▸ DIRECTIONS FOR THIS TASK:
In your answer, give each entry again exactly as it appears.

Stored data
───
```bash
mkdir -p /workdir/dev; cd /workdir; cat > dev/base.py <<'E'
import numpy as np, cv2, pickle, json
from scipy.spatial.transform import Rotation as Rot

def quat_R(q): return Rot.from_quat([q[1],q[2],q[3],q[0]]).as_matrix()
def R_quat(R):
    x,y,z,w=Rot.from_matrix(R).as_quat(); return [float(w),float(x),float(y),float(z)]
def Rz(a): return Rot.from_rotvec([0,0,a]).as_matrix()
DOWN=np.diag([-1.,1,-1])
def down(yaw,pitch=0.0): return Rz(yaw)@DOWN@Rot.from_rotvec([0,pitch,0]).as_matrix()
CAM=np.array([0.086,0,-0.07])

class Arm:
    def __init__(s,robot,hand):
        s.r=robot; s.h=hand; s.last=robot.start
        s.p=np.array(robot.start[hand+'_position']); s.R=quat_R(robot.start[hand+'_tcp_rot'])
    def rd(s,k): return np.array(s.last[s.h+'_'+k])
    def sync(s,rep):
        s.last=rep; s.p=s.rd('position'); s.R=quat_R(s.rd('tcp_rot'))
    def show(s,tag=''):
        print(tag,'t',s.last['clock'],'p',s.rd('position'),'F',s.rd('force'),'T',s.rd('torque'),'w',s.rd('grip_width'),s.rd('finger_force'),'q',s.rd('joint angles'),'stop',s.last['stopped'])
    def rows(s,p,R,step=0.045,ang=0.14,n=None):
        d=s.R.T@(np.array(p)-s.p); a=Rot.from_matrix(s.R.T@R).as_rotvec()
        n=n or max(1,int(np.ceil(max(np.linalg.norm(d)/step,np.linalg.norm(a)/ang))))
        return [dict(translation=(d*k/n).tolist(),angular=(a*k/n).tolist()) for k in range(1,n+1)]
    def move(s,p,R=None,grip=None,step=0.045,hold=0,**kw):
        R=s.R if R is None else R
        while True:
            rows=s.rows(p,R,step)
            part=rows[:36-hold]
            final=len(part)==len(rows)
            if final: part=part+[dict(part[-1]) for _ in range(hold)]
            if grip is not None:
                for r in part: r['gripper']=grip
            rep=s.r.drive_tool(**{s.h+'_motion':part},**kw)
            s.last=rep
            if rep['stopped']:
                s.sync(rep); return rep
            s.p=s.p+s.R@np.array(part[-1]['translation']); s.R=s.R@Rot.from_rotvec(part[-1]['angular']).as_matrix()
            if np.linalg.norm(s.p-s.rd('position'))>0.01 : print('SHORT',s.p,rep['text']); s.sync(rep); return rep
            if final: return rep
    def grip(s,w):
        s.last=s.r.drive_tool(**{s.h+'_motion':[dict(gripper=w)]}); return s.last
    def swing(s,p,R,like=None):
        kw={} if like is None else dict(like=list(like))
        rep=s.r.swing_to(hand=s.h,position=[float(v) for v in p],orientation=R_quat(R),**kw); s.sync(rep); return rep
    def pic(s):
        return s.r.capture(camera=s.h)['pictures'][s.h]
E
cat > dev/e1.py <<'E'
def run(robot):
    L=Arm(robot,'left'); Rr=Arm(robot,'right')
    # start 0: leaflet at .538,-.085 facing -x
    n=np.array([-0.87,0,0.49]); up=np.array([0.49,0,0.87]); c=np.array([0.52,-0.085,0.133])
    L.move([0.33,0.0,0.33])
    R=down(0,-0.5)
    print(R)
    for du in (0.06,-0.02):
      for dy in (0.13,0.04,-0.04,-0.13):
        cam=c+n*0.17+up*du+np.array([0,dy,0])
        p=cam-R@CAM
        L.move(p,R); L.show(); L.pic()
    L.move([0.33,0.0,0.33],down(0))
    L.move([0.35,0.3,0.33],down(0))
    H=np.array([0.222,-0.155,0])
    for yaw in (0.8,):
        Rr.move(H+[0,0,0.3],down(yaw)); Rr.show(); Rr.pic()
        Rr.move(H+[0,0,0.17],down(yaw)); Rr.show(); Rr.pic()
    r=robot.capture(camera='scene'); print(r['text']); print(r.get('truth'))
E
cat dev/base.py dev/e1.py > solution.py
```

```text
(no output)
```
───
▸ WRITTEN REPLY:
```bash
mkdir -p /workdir/dev; cd /workdir; cat > dev/base.py <<'E'
import numpy as np, cv2, pickle, json
from scipy.spatial.transform import Rotation as Rot

def quat_R(q): return Rot.from_quat([q[1],q[2],q[3],q[0]]).as_matrix()
def R_quat(R):
    x,y,z,w=Rot.from_matrix(R).as_quat(); return [float(w),float(x),float(y),float(z)]
def Rz(a): return Rot.from_rotvec([0,0,a]).as_matrix()
DOWN=np.diag([-1.,1,-1])
def down(yaw,pitch=0.0): return Rz(yaw)@DOWN@Rot.from_rotvec([0,pitch,0]).as_matrix()
CAM=np.array([0.086,0,-0.07])

class Arm:
    def __init__(s,robot,hand):
        s.r=robot; s.h=hand; s.last=robot.start
        s.p=np.array(robot.start[hand+'_position']); s.R=quat_R(robot.start[hand+'_tcp_rot'])
    def rd(s,k): return np.array(s.last[s.h+'_'+k])
    def sync(s,rep):
        s.last=rep; s.p=s.rd('position'); s.R=quat_R(s.rd('tcp_rot'))
    def show(s,tag=''):
        print(tag,'t',s.last['clock'],'p',s.rd('position'),'F',s.rd('force'),'T',s.rd('torque'),'w',s.rd('grip_width'),s.rd('finger_force'),'q',s.rd('joint angles'),'stop',s.last['stopped'])
    def rows(s,p,R,step=0.045,ang=0.14,n=None):
        d=s.R.T@(np.array(p)-s.p); a=Rot.from_matrix(s.R.T@R).as_rotvec()
        n=n or max(1,int(np.ceil(max(np.linalg.norm(d)/step,np.linalg.norm(a)/ang))))
        return [dict(translation=(d*k/n).tolist(),angular=(a*k/n).tolist()) for k in range(1,n+1)]
    def move(s,p,R=None,grip=None,step=0.045,hold=0,**kw):
        R=s.R if R is None else R
        while True:
            rows=s.rows(p,R,step)
            part=rows[:36-hold]
            final=len(part)==len(rows)
            if final: part=part+[dict(part[-1]) for _ in range(hold)]
            if grip is not None:
                for r in part: r['gripper']=grip
            rep=s.r.drive_tool(**{s.h+'_motion':part},**kw)
            s.last=rep
            if rep['stopped']:
                s.sync(rep); return rep
            s.p=s.p+s.R@np.array(part[-1]['translation']); s.R=s.R@Rot.from_rotvec(part[-1]['angular']).as_matrix()
            if np.linalg.norm(s.p-s.rd('position'))>0.01 : print('SHORT',s.p,rep['text']); s.sync(rep); return rep
            if final: return rep
    def grip(s,w):
        s.last=s.r.drive_tool(**{s.h+'_motion':[dict(gripper=w)]}); return s.last
    def swing(s,p,R,like=None):
        kw={} if like is None else dict(like=list(like))
        rep=s.r.swing_to(hand=s.h,position=[float(v) for v in p],orientation=R_quat(R),**kw); s.sync(rep); return rep
    def pic(s):
        return s.r.capture(camera=s.h)['pictures'][s.h]
E
cat > dev/e1.py <<'E'
def run(robot):
    L=Arm(robot,'left'); Rr=Arm(robot,'right')
    # start 0: leaflet at .538,-.085 facing -x
    n=np.array([-0.87,0,0.49]); up=np.array([0.49,0,0.87]); c=np.array([0.52,-0.085,0.133])
    L.move([0.33,0.0,0.33])
    R=down(0,-0.5)
    print(R)
    for du in (0.06,-0.02):
      for dy in (0.13,0.04,-0.04,-0.13):
        cam=c+n*0.17+up*du+np.array([0,dy,0])
        p=cam-R@CAM
        L.move(p,R); L.show(); L.pic()
    L.move([0.33,0.0,0.33],down(0))
    L.move([0.35,0.3,0.33],down(0))
    H=np.array([0.222,-0.155,0])
    for yaw in (0.8,):
        Rr.move(H+[0,0,0.3],down(yaw)); Rr.show(); Rr.pic()
        Rr.move(H+[0,0,0.17],down(yaw)); Rr.show(); Rr.pic()
    r=robot.capture(camera='scene'); print(r['text']); print(r.get('truth'))
E
cat dev/base.py dev/e1.py > solution.py
```

```text
(no output)
```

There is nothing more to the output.